İsrail’in hiçbir uluslararası tepki görmeden saldırılarına devam ediyor. Filistin’den sonra Lübnan’ı bombalayarak başta Hizbullah lideri Nasrallah olmak üzere birçok kişinin ölümüne neden oldu. Batı dünyasındaki bu saldırılar suskun karşısında. Sivil toplumun tepkileri de polisiye ilerleyerek bastırılıyor.
Susmak, aslında bu zulmün parçası olmaktır. İsrail’i yaygınlaştıran da onu durdurabilecek güce sahip olanların suskunluğu veya açık desteğidir.
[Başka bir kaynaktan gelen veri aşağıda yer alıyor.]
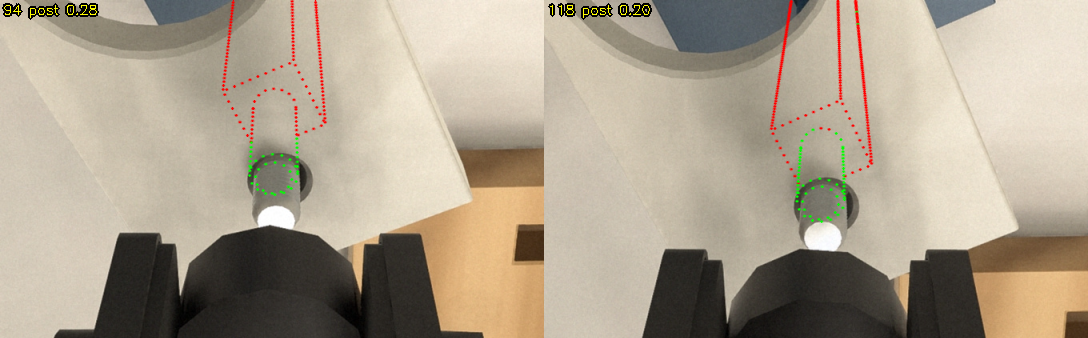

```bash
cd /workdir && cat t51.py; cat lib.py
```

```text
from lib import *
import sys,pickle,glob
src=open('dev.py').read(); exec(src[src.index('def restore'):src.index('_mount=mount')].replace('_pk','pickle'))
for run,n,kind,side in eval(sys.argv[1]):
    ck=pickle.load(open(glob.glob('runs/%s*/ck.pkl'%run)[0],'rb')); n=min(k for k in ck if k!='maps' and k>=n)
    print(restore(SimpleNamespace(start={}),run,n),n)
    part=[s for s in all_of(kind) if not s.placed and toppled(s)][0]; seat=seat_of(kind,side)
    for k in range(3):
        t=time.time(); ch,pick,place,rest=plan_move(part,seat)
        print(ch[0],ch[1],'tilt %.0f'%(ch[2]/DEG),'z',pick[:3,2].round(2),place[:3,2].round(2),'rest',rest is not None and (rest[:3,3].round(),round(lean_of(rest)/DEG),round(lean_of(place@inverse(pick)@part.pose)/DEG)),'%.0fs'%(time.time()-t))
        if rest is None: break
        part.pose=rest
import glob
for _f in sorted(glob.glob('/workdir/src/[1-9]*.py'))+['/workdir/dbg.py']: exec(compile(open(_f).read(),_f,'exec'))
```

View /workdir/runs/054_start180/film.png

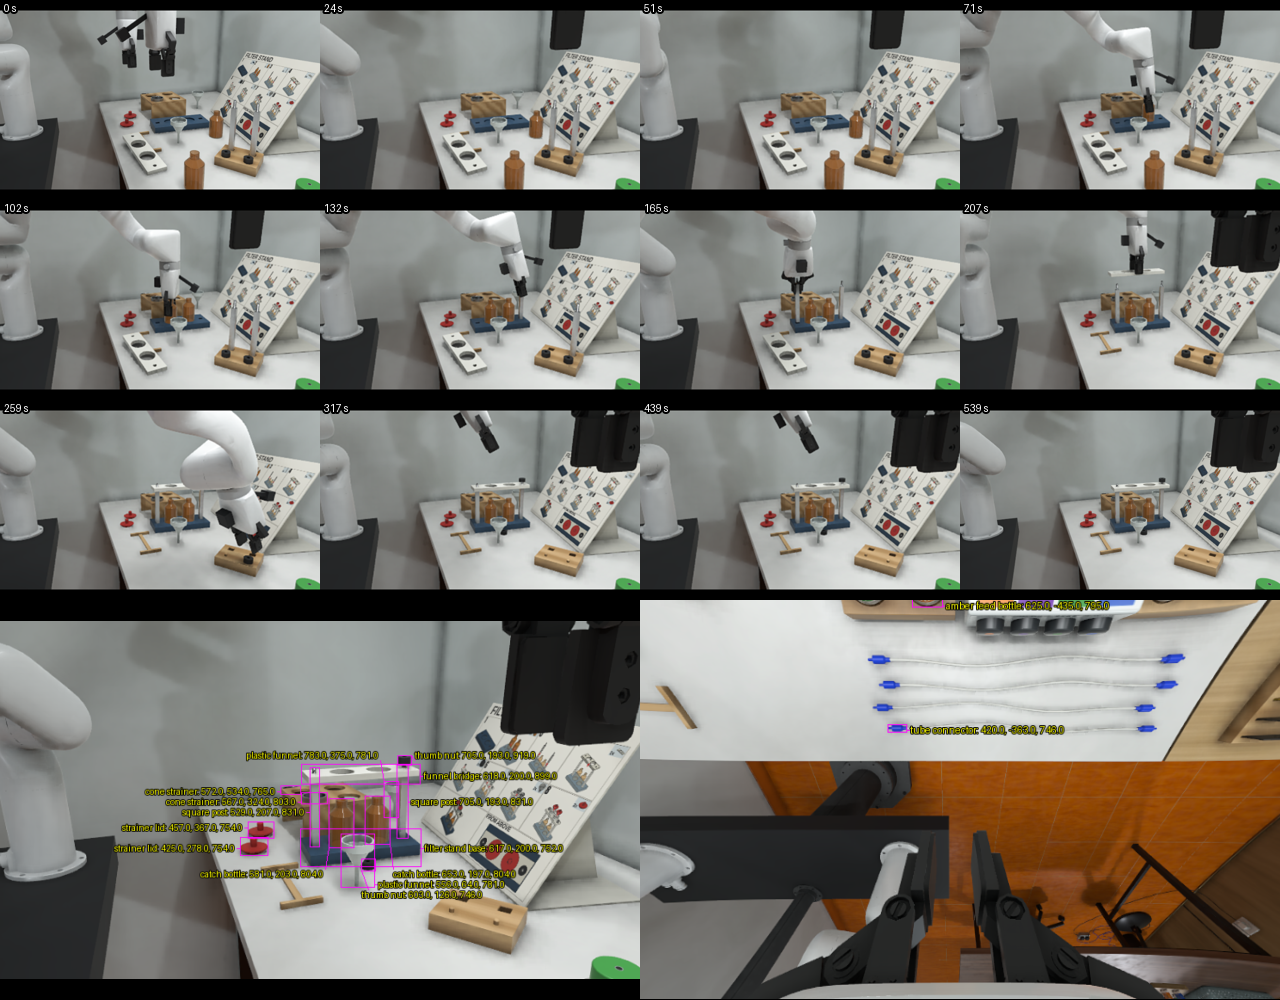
Hatırlayın, Türkiye’nin PKK’ya yönelik sınır ötesi operasyonları Batı’da hep tepkiyle karşılaşılmıştı. AB’nin operasyonlarının süreleri için aralıkları ve çapı var. ABD istemediği için Türkiye Fırat’ın ölümü teşekküllü olan PKK’ya dokunamıyor. Rusya, Afrin’de istemediği için 10 kilometre derinlikten öteye gidemedi. Batı, Türkiye’nin kendini savunmasını hep engellemeye çalıştı, PKK’ya doğrudan veya dolaylı hamilik yaptı. Kanada, PKK’ya karşı kullanıldı diye, İHA’lara parça vermeyi durdurdu, bazı ülkelerde, Türkiye’ye silah satışını yasakladı. Aynı Batı bugün kan dökücü İsrail’i alkışlıyor. Sel gibi akan çocukların bebeklerinin kanlarından rahatsızlık duymuyor. İki yüzünün gizlenmesine bile gerek yok.
İsrail dönüşünü bize Batı’nın diğerlerinin gösterdi.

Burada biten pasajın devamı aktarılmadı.